Insomma, il linguaggio che utilizziamo quando parliamo di calcio è uno spaccato della nostra identità, ed è per questo che ho riflettuto su alcuni cliché che abbiamo sdoganato e con i quali conviviamo più o meno tacitamente. È stato un po’ come guardarsi allo specchio e domandarsi il perché di un’abitudine che è sempre stata lì, ma alla quale non avevo mai prestato attenzione.

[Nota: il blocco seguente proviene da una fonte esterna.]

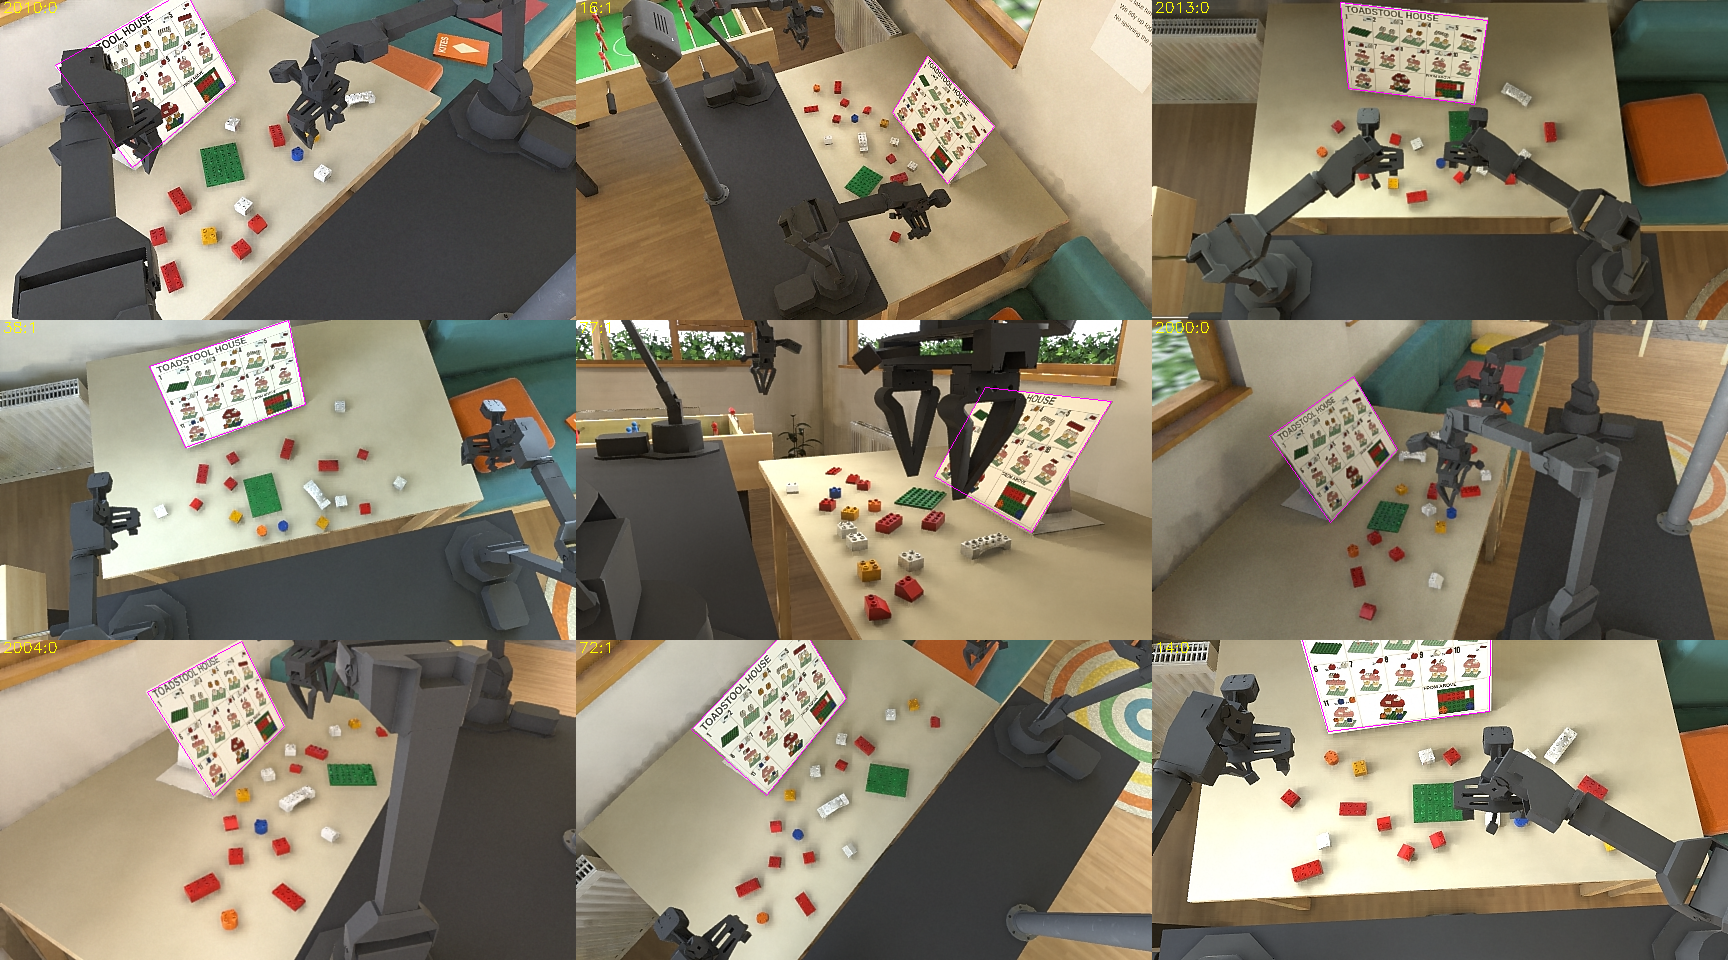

Cominciamo dall’intramontabile fascinazione per le metafore belliche: basti pensare che una partita può diventare una battaglia, una squadra può essere una corazzata e ci si difende con la cara e vecchia retroguardia. L’epica guerresca ci ha inoltre consegnato espressioni quali “espugnare lo stadio avversario”, “infilare il portiere” o “sentire l’odore del sangue”, mentre per gli scontri al di fuori dello stadio viene spesso utilizzato il termine “guerriglia”.
Un’altra tendenza è quella di utilizzare, o addirittura italianizzare, i già citati forestierismi: dal più stagionato forcing all’attuale surplace, senza dimenticare le espressioni spagnole che nell’ultimo decennio hanno influenzato qualsiasi discussione, sia al bar che nelle interviste post-gara. Di matrice ispanica è anche l’esotico “uruguagio” di Gianni Brera, così come la famigerata garra charrúa di Daniele Adani e i nomignoli sudamericani di Federico Buffa.
Infine, ci sono delle parole utilizzate perlopiù nei titoli o nei trafiletti che mi fanno sempre un po’ sorridere: “tegola” in caso di infortunio o problema societario di varia natura, “blitz” in caso di presunte operazioni di calciomercato – anche quest’espressione, tra l’altro, è di origine bellica – e “bum bum” in caso di doppietta.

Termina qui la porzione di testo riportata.